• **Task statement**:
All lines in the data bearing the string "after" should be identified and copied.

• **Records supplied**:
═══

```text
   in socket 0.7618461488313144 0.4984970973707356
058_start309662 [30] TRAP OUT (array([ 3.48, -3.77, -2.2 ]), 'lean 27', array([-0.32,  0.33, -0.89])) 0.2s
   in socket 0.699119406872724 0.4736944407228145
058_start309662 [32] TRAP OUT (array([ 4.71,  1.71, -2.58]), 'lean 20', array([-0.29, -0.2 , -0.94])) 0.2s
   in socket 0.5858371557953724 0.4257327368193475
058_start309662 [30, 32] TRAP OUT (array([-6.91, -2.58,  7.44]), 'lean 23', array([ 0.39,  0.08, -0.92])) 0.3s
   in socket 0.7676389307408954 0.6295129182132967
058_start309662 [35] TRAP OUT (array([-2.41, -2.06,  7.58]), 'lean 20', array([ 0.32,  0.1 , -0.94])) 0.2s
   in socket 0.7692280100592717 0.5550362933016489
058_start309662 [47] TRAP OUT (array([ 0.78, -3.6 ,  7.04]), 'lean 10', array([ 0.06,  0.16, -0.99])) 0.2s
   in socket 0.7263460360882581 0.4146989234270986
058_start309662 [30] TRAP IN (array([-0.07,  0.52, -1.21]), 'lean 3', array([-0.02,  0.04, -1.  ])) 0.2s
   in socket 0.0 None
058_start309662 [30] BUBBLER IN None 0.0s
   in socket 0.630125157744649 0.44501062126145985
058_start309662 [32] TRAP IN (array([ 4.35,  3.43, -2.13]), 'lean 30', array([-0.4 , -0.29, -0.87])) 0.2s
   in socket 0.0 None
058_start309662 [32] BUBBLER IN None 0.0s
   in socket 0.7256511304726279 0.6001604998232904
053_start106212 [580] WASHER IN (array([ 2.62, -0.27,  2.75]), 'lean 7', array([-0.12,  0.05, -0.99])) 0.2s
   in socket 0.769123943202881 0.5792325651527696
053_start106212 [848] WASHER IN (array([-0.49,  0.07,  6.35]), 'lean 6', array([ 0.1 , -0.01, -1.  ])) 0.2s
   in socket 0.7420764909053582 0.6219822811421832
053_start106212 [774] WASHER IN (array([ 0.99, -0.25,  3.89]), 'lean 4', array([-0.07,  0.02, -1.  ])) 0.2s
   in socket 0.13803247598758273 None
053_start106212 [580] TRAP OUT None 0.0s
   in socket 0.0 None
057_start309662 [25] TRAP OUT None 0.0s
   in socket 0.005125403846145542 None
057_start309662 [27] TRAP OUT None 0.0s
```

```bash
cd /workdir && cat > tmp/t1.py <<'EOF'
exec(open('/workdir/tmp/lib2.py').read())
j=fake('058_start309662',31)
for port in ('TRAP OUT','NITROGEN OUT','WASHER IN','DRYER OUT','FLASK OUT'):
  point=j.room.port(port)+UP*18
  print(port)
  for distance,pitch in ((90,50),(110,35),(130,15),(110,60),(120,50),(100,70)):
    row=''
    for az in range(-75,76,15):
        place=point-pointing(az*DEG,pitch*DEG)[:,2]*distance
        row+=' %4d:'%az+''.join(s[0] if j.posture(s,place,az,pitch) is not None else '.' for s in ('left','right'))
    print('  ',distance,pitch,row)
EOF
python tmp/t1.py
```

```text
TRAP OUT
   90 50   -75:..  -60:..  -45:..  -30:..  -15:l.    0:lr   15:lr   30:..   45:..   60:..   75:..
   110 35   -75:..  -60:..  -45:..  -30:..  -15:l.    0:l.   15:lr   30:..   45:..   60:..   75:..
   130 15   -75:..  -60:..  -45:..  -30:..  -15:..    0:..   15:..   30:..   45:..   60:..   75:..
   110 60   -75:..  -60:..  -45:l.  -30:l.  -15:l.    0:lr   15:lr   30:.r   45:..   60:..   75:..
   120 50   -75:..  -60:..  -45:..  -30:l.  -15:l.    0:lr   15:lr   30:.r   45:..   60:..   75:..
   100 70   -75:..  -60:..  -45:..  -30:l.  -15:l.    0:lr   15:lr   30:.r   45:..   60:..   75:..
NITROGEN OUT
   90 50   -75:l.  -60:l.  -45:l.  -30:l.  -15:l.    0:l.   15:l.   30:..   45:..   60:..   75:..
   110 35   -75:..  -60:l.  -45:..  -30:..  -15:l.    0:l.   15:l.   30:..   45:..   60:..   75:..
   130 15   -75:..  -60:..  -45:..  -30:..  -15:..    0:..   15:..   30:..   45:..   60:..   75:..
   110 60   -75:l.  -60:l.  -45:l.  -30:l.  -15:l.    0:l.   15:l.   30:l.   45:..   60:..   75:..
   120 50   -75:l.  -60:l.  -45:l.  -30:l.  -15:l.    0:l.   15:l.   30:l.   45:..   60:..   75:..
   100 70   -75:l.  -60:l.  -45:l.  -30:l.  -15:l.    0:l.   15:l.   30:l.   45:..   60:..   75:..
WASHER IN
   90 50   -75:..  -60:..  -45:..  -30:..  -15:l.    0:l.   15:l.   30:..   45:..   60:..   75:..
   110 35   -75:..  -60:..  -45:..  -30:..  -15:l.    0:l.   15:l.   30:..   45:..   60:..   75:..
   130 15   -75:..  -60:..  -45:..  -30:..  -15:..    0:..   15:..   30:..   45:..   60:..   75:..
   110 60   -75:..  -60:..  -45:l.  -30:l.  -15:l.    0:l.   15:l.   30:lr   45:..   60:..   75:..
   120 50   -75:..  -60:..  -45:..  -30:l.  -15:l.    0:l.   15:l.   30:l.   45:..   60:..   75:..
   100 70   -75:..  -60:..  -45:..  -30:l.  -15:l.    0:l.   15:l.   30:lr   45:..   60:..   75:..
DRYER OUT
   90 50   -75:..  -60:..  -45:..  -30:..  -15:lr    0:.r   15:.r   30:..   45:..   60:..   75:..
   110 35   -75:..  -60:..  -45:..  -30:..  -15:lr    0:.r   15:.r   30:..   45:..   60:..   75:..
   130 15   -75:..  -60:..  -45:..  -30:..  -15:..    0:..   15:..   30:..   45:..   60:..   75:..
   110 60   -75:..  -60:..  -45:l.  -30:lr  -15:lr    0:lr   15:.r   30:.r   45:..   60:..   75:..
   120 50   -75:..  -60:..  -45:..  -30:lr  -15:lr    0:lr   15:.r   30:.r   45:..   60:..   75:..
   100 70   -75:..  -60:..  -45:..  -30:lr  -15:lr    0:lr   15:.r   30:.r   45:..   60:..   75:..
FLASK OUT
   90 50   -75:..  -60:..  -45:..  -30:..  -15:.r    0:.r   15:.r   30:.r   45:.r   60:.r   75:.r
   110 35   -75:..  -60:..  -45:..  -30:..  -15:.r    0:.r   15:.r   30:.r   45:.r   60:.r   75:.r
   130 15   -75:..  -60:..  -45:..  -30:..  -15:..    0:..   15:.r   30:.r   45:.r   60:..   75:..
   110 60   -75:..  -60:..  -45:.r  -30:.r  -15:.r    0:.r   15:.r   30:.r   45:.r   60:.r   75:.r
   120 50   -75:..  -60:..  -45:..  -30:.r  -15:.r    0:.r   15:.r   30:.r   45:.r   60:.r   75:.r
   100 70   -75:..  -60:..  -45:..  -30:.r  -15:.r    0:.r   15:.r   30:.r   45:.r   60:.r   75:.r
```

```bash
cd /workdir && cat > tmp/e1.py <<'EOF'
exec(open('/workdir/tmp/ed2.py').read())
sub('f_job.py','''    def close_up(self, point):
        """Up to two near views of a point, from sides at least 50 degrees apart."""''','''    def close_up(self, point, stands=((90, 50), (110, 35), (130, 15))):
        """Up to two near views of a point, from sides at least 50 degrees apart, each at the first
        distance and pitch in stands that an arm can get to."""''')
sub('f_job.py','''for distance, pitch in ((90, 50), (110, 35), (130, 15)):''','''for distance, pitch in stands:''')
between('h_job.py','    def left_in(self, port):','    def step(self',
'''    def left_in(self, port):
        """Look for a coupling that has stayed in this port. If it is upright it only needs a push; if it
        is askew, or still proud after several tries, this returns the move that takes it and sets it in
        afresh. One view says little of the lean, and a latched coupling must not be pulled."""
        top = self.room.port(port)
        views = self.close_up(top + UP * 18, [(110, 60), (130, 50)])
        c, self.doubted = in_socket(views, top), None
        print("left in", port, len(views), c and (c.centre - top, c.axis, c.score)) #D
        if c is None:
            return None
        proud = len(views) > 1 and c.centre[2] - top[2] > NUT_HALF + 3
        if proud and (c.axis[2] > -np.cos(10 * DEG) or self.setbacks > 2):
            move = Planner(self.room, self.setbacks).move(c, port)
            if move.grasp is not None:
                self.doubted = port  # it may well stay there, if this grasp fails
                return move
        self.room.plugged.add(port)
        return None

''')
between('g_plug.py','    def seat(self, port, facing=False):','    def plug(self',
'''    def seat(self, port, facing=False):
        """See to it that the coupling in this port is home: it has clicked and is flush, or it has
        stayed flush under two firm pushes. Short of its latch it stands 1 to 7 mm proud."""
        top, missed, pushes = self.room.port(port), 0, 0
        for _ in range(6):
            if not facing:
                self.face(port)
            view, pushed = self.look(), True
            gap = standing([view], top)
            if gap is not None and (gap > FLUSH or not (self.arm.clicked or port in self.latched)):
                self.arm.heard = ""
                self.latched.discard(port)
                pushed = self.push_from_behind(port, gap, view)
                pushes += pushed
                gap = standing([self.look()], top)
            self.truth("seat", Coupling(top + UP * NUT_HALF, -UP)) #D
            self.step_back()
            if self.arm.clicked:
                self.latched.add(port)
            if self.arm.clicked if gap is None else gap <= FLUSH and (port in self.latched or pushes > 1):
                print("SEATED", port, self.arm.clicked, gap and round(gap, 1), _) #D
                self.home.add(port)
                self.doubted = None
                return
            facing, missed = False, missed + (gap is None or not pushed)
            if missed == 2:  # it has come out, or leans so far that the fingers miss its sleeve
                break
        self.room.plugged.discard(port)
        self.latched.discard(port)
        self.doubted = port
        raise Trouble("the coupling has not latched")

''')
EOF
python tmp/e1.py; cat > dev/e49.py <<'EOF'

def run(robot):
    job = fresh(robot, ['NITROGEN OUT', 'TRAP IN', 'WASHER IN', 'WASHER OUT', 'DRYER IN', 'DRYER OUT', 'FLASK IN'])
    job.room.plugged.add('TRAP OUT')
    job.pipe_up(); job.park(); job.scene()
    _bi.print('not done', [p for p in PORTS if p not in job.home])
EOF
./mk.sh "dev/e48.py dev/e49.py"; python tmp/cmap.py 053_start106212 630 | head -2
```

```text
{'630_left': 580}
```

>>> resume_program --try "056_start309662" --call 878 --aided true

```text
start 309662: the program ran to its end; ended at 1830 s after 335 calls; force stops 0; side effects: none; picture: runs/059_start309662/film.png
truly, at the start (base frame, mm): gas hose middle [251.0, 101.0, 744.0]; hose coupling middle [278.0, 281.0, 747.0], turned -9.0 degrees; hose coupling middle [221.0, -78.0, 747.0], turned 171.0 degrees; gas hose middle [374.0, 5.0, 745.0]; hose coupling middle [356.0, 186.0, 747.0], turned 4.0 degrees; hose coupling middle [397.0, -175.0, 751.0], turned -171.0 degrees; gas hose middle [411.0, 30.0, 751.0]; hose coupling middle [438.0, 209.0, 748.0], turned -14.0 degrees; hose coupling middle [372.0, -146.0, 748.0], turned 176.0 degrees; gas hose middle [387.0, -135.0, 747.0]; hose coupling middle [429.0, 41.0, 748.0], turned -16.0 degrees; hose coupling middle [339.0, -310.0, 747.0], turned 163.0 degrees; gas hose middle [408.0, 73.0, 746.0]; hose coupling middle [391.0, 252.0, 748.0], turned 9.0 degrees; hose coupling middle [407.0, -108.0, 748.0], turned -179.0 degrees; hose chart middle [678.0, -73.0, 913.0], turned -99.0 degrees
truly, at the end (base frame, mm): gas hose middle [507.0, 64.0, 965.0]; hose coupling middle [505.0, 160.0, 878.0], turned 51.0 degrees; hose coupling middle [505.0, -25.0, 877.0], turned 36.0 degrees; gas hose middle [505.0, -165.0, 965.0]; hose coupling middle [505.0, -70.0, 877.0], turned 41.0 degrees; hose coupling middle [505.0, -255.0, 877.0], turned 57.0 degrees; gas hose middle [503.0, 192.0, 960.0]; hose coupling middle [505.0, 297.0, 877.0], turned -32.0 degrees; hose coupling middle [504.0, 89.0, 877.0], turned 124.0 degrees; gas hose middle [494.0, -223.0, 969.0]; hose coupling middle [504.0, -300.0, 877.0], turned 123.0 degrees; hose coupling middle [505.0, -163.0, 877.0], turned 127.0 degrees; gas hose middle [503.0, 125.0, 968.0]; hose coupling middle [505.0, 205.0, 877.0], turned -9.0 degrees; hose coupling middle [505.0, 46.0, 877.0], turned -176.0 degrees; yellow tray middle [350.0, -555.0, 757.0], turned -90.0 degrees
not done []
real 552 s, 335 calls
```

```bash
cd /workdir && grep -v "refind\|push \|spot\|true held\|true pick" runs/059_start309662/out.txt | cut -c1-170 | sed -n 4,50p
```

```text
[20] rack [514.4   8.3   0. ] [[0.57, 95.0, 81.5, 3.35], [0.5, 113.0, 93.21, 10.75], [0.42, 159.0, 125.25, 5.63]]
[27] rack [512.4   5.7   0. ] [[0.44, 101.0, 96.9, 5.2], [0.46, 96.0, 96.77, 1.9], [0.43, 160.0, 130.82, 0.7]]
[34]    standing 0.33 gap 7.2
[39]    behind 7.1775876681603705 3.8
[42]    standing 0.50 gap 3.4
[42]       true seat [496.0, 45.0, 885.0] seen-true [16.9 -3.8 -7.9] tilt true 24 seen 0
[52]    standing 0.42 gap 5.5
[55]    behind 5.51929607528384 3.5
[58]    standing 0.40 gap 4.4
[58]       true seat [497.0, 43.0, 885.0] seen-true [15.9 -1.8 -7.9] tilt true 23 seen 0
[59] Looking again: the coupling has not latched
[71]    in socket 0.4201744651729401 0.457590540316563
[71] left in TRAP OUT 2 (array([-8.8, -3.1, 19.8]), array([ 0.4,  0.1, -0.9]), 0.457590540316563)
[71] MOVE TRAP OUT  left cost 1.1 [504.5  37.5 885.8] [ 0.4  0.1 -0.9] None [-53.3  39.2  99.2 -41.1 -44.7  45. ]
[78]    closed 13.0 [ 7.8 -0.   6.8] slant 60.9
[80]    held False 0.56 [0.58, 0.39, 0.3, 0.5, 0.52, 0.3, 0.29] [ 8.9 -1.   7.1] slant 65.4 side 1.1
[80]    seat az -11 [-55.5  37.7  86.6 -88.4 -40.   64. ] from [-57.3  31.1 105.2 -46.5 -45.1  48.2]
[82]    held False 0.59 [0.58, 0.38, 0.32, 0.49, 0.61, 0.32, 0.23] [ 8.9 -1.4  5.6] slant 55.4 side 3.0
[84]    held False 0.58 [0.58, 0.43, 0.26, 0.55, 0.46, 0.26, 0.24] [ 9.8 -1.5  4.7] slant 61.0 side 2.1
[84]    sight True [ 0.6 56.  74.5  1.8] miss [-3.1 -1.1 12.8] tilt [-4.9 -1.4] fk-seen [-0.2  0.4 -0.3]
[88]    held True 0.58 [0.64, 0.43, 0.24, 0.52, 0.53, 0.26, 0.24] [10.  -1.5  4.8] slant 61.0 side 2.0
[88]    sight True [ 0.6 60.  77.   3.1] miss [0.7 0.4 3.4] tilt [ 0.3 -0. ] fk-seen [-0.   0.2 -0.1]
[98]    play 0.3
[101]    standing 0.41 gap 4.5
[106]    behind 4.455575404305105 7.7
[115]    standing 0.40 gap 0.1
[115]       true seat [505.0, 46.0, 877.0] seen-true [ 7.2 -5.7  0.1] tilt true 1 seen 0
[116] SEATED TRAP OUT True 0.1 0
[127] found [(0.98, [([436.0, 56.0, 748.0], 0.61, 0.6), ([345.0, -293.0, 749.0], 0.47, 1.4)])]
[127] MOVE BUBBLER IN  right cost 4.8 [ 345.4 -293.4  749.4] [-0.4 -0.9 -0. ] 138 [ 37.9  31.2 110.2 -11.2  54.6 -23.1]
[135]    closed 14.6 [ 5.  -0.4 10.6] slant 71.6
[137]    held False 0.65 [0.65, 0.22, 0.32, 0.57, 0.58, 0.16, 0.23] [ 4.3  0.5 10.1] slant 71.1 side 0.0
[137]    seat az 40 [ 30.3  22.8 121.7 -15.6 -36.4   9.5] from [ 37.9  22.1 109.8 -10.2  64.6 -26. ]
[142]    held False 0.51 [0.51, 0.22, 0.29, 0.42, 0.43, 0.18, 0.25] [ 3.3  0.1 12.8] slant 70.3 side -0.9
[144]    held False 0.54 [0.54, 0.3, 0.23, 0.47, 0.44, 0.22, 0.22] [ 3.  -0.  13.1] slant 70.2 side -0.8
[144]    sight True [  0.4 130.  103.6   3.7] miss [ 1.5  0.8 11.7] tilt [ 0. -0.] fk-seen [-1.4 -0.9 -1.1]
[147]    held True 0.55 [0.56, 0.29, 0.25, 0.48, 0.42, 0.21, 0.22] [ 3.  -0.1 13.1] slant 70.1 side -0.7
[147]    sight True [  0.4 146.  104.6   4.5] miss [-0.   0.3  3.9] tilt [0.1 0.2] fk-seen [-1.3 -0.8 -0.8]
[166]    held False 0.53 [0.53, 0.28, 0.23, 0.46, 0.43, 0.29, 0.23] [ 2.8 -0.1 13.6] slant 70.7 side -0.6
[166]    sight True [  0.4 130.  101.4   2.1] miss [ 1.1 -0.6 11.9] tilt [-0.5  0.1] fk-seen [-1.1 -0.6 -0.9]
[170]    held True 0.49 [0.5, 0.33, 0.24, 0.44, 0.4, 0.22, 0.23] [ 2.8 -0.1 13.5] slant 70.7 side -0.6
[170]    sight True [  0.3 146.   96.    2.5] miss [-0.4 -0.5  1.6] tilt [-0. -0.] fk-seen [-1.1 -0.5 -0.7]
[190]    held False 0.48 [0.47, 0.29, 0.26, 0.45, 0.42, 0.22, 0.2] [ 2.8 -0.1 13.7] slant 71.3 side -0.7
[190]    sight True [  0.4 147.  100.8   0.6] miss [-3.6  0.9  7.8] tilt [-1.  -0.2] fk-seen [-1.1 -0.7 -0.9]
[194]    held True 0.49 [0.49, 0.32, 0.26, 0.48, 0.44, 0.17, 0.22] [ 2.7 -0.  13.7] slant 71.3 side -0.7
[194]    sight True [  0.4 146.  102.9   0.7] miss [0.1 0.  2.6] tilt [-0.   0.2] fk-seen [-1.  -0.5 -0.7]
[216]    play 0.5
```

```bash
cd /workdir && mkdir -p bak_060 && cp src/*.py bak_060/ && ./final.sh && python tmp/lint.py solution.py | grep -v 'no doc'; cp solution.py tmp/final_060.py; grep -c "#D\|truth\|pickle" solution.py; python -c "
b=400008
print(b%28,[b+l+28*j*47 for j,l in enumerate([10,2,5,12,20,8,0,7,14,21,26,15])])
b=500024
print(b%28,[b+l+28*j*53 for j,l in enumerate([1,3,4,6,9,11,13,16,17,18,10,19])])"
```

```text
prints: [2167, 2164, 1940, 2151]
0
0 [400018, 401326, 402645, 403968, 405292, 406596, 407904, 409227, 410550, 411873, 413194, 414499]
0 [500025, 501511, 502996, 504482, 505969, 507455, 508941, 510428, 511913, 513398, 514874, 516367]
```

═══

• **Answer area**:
        is askew, or still proud after several tries, this returns the move that takes it and sets it in
start 309662: the program ran to its end; ended at 1830 s after 335 calls; force stops 0; side effects: none; picture: runs/059_start309662/film.png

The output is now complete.